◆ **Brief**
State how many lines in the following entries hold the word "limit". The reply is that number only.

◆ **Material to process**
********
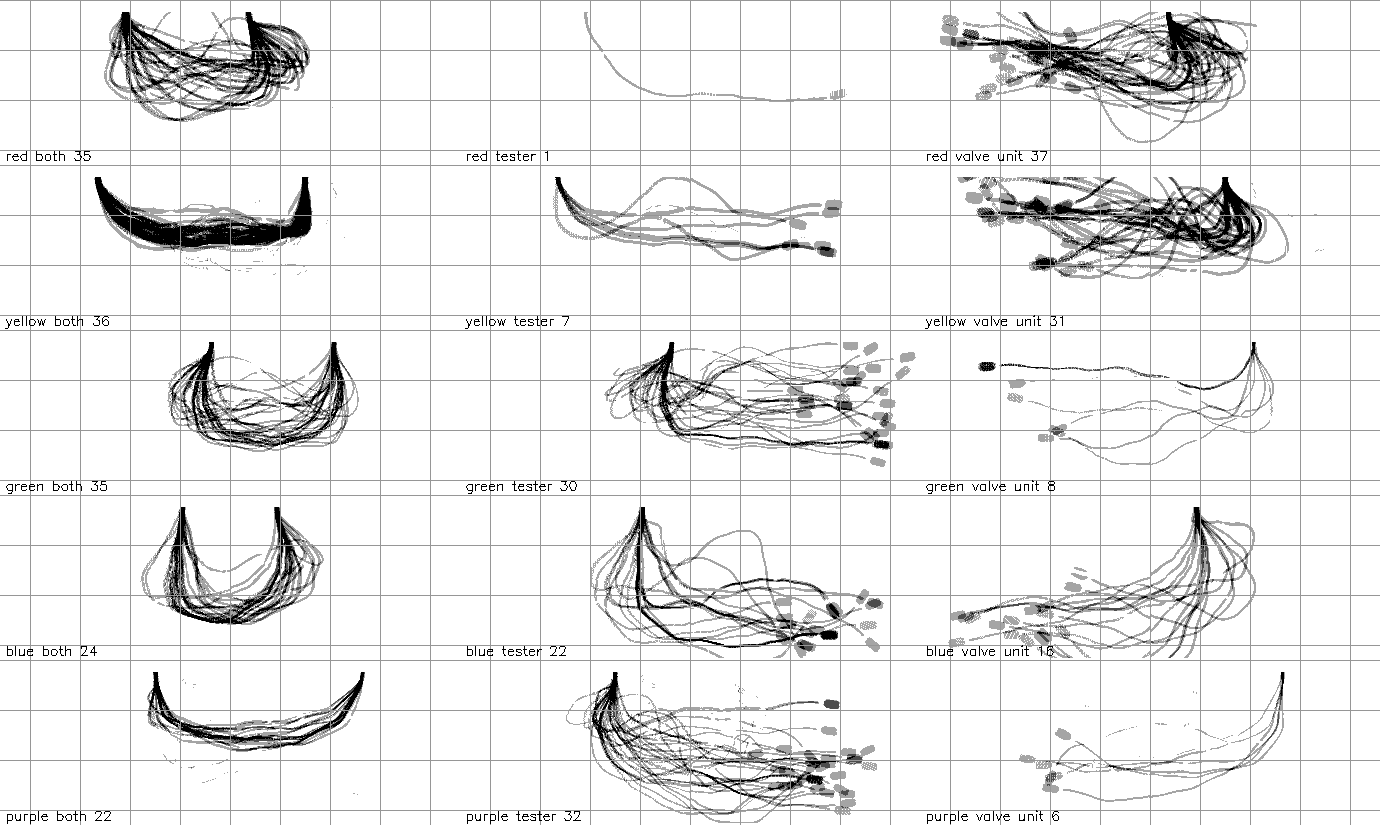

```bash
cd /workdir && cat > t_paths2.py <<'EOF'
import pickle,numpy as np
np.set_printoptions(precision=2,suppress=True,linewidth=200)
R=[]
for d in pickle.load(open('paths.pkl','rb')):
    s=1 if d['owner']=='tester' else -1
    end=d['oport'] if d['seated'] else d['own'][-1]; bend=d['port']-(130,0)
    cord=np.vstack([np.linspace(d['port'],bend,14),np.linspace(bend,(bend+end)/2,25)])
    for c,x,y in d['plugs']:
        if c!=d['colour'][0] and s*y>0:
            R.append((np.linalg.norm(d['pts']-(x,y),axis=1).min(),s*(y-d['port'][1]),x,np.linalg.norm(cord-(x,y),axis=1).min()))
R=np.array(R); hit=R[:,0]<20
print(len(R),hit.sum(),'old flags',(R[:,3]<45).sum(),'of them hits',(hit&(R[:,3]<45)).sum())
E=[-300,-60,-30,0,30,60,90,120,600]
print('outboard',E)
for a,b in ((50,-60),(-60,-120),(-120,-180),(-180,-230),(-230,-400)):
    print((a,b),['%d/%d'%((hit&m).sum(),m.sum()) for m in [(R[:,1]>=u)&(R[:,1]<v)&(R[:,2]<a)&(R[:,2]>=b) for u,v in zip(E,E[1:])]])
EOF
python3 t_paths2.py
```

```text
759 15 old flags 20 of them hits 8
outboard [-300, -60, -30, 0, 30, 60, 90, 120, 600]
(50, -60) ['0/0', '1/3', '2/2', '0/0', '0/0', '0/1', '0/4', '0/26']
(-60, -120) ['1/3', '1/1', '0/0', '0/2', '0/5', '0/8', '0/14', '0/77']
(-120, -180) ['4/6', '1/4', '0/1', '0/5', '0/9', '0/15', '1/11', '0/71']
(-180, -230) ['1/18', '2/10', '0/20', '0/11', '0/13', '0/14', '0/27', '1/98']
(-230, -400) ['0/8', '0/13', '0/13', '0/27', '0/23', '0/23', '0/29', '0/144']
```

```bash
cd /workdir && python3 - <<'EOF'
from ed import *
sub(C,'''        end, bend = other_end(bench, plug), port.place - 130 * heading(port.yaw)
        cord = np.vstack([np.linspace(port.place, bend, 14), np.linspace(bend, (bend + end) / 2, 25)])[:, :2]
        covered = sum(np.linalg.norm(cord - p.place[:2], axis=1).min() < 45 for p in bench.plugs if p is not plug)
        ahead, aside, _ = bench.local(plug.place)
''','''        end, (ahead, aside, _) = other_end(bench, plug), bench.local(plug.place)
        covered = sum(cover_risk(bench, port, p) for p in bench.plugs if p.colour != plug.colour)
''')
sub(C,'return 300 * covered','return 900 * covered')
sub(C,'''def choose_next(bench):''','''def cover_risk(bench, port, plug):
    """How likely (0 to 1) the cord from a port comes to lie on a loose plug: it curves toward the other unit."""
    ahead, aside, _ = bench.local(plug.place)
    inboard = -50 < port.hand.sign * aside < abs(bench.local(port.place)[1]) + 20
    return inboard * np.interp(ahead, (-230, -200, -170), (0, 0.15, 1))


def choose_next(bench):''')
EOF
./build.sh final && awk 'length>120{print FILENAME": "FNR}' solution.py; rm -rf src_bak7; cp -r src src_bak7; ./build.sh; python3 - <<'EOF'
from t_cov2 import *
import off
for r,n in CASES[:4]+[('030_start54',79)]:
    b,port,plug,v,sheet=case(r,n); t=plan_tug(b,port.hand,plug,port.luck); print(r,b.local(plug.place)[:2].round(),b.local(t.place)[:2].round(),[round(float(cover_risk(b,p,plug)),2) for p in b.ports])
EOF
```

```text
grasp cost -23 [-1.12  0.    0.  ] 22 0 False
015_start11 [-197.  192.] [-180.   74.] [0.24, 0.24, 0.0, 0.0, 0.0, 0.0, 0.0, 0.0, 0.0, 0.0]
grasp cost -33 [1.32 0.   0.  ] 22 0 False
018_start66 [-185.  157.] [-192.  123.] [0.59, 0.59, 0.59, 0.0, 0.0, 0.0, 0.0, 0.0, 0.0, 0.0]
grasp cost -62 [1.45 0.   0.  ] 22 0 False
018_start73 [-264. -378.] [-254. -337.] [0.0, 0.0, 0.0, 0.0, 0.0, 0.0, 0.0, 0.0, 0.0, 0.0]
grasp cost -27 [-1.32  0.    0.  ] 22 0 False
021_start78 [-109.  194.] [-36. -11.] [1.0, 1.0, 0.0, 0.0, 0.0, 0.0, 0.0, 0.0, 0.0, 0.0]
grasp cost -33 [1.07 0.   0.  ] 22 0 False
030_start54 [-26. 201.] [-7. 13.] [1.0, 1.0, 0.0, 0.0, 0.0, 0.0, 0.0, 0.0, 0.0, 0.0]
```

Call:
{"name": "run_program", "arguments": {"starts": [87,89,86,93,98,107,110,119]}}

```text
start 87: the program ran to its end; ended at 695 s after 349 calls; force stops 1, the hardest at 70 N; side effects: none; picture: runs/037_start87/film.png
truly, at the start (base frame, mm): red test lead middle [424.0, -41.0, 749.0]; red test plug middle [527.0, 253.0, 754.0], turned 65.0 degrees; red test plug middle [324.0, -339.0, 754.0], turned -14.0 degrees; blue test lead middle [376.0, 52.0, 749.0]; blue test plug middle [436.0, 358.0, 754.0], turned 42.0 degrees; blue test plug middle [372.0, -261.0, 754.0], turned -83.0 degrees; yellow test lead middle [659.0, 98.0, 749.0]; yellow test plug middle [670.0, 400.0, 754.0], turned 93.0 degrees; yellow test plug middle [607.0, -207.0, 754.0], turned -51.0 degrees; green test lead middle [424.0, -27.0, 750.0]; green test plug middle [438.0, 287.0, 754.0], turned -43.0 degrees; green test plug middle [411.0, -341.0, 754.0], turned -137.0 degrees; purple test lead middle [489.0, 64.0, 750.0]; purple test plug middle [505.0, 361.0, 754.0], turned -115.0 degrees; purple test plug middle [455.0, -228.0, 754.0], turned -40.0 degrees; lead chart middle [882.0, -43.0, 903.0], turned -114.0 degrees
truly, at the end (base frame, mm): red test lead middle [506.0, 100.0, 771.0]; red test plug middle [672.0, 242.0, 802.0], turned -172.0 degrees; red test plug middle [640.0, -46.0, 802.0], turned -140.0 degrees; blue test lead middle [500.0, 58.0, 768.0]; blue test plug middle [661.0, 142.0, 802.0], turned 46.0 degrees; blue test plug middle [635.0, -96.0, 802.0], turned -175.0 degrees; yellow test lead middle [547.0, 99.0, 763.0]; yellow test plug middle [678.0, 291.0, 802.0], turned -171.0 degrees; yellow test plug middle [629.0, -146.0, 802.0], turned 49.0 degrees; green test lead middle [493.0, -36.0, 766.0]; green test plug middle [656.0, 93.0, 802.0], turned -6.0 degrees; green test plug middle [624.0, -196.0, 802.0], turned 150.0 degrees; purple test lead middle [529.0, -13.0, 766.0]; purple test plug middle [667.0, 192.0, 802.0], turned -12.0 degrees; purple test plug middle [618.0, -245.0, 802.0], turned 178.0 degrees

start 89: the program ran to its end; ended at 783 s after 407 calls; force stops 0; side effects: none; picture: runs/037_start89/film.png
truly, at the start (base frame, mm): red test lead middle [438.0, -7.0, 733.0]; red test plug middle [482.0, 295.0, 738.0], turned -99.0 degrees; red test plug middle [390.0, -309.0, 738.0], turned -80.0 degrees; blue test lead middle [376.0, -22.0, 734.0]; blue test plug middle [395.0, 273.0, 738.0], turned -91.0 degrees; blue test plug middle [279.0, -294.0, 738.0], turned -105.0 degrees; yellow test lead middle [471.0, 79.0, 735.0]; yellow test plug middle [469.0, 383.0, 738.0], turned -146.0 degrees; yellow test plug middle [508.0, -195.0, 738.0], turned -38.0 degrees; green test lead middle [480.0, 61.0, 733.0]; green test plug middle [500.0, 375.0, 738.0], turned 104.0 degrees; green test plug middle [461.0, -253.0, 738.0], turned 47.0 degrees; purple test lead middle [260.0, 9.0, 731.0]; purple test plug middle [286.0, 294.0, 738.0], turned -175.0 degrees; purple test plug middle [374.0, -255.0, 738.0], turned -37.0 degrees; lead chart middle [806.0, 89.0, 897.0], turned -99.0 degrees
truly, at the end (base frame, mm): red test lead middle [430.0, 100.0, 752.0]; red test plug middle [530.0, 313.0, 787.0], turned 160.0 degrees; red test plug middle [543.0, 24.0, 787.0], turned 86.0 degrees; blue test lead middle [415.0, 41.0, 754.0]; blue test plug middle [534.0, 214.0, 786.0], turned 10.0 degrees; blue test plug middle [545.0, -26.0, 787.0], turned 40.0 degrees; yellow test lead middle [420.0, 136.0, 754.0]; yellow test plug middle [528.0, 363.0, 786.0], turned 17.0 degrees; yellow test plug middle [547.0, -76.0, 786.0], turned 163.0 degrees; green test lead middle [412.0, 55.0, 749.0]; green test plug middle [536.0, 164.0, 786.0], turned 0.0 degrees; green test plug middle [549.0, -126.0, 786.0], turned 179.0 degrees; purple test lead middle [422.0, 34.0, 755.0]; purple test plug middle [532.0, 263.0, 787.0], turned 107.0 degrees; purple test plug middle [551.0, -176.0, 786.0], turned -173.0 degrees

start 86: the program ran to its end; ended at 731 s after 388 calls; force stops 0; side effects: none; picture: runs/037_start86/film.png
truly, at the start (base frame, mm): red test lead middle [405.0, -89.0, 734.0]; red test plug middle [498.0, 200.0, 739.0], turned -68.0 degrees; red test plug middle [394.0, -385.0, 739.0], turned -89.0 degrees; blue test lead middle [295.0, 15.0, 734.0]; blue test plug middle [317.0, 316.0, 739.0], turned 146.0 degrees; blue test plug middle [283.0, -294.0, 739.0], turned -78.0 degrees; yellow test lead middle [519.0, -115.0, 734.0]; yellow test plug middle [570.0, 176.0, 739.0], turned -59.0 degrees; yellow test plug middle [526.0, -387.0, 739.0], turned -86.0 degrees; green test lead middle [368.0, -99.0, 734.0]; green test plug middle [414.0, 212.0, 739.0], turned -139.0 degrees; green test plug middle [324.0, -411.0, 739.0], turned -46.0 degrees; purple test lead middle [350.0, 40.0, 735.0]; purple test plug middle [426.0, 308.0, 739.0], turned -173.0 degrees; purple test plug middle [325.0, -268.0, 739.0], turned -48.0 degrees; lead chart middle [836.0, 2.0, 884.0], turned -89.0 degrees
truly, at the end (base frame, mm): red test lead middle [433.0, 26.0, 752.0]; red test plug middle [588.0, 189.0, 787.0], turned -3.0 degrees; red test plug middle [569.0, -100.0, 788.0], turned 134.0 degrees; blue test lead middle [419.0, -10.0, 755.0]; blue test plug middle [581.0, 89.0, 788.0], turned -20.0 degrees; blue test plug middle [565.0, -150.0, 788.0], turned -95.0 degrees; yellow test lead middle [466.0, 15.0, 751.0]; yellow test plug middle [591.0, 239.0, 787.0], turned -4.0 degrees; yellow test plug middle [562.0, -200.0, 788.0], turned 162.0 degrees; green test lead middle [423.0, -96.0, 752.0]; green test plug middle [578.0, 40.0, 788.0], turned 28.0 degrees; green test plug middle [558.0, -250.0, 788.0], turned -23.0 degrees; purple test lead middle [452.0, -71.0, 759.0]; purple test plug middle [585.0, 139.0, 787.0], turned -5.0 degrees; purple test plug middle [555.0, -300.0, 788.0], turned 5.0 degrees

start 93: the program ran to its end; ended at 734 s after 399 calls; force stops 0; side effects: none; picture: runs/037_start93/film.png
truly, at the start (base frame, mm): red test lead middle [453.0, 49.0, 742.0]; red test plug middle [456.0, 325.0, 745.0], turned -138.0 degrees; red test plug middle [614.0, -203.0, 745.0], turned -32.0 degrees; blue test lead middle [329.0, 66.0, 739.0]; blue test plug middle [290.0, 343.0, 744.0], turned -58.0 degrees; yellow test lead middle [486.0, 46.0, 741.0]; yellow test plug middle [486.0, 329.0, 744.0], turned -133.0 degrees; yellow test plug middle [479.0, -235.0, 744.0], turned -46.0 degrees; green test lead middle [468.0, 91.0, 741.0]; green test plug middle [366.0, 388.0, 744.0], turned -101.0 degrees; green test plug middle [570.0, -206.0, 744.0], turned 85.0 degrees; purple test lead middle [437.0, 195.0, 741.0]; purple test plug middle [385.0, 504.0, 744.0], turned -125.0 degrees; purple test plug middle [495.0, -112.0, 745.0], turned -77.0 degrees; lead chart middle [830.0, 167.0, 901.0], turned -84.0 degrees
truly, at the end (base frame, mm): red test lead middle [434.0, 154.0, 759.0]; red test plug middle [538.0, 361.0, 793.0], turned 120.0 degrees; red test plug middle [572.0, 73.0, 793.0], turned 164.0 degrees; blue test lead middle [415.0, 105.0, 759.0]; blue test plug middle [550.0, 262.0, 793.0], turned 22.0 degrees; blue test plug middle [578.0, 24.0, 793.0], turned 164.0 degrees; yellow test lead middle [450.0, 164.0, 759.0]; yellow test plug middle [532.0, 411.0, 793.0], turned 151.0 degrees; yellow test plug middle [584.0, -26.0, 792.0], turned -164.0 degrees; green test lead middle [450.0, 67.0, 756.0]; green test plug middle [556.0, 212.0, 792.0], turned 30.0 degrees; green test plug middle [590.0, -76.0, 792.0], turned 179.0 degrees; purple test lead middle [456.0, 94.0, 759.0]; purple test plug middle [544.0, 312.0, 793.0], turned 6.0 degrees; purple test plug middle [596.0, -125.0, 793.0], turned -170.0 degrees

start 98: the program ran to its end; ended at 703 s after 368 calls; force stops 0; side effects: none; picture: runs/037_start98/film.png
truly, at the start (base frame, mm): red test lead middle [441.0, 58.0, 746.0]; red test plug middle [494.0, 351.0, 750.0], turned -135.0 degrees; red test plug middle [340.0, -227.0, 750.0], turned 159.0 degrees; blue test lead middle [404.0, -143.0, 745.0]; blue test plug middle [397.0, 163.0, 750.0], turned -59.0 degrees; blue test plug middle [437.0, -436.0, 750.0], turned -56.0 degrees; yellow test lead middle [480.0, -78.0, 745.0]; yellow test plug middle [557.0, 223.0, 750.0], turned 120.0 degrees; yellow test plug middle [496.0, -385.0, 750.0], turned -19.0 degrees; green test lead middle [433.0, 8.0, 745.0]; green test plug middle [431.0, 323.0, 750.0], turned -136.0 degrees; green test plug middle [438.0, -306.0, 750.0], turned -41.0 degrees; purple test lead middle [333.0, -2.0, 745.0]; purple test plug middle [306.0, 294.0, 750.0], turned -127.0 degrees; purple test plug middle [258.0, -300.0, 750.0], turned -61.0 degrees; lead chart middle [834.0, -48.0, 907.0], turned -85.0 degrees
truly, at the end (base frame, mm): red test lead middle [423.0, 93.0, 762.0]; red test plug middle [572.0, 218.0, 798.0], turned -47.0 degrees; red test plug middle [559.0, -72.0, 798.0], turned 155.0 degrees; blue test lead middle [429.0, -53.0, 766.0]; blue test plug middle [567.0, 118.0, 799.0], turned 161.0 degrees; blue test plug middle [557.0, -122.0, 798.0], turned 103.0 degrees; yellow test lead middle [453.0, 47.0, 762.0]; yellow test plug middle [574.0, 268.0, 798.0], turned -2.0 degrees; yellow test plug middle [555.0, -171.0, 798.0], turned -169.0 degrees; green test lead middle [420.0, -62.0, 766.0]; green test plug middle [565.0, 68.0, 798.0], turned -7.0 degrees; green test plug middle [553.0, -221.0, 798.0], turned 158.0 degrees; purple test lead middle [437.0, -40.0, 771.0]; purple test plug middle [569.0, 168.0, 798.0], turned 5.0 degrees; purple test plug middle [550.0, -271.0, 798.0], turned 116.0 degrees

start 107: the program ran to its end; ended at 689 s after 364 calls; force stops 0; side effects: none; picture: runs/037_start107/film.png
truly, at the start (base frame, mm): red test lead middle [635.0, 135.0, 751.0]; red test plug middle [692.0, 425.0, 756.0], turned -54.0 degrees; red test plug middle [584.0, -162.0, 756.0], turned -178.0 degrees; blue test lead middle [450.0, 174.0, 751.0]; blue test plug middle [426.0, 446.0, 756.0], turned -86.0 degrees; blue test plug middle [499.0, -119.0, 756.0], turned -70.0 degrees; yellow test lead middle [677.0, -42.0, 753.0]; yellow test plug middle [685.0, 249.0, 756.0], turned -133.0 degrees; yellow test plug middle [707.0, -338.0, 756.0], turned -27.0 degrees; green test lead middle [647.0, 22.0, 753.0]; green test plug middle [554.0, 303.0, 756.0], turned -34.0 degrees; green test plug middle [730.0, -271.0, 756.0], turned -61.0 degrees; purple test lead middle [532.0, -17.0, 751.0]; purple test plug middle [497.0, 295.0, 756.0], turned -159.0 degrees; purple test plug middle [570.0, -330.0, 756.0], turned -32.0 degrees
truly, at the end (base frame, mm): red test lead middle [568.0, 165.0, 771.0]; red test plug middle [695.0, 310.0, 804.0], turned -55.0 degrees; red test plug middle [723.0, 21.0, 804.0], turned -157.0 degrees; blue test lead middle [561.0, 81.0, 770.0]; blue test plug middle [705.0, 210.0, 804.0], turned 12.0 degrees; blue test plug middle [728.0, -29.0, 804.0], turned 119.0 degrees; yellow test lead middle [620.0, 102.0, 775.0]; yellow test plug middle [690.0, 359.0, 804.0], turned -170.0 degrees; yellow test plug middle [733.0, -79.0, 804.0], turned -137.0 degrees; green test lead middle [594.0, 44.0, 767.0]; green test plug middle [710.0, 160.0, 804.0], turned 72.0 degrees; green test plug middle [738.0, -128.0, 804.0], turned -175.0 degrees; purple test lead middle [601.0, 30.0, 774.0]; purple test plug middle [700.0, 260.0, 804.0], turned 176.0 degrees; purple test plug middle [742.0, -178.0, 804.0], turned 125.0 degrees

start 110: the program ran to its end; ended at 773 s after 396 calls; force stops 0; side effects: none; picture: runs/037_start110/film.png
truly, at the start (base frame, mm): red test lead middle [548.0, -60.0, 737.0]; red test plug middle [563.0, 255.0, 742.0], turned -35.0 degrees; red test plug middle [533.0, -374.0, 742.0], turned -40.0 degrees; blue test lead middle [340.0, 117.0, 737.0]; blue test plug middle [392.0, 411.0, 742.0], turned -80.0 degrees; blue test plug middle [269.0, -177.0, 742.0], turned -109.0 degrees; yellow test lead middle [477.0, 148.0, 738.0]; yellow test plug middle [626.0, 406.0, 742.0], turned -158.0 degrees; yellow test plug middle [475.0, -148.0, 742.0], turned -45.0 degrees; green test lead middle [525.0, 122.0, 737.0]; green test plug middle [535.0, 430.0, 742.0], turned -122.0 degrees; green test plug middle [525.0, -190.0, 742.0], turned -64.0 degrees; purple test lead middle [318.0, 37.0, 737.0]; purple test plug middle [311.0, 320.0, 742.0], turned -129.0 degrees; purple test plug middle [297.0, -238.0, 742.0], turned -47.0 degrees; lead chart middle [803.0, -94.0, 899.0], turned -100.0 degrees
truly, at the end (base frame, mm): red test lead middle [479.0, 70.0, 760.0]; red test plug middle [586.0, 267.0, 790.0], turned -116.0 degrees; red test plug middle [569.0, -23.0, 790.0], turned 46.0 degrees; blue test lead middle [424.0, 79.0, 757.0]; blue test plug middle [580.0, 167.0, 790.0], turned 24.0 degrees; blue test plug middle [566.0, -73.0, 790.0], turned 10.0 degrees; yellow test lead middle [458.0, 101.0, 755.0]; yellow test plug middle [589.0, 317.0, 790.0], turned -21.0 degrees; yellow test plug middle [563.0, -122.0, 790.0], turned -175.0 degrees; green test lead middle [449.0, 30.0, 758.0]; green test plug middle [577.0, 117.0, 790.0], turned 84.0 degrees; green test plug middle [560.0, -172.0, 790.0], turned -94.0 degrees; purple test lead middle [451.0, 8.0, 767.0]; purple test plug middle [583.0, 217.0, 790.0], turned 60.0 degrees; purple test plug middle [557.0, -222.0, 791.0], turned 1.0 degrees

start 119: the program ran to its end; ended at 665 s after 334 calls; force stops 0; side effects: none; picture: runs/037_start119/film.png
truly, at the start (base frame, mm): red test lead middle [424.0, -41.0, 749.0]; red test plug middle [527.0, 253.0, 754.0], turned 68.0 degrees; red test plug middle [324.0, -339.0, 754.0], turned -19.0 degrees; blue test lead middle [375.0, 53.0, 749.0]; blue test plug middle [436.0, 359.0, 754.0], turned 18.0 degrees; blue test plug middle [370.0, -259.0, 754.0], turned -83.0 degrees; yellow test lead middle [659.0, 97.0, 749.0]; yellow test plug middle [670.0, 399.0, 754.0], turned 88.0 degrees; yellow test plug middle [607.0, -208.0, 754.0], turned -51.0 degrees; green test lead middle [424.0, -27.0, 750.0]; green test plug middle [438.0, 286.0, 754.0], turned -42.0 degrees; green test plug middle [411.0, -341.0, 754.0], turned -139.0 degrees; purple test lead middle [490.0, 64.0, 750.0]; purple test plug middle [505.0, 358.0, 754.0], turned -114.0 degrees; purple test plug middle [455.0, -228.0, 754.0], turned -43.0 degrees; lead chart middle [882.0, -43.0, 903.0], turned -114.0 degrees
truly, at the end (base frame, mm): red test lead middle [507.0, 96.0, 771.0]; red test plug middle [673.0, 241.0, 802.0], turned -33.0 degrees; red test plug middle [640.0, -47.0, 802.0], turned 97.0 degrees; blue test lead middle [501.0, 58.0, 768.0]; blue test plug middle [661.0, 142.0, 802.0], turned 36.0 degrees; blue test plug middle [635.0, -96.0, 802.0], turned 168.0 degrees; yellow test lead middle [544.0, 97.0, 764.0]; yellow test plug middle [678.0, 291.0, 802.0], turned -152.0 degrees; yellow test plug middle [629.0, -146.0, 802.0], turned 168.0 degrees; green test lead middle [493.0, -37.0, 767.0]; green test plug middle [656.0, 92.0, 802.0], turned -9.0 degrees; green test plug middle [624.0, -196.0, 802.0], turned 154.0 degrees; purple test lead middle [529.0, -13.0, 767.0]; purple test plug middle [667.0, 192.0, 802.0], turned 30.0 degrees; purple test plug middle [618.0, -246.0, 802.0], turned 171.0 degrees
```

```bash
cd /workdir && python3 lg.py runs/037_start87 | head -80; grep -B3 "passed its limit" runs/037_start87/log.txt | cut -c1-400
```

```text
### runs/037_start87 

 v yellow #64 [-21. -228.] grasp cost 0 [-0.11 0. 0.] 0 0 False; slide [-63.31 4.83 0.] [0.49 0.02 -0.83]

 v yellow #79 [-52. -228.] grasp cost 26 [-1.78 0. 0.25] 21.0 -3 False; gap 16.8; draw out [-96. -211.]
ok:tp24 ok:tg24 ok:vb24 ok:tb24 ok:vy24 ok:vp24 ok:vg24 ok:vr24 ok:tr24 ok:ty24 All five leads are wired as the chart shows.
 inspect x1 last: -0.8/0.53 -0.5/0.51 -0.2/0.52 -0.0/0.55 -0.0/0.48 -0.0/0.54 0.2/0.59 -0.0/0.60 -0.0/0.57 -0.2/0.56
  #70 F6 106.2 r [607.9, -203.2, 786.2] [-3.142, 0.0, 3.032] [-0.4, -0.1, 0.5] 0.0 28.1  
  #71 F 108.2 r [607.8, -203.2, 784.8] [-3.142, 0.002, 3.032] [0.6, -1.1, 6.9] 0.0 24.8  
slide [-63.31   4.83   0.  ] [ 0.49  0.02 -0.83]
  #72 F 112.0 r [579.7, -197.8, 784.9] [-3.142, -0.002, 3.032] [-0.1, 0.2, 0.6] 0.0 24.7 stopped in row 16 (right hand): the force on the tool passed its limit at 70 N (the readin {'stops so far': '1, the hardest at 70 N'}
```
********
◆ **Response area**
2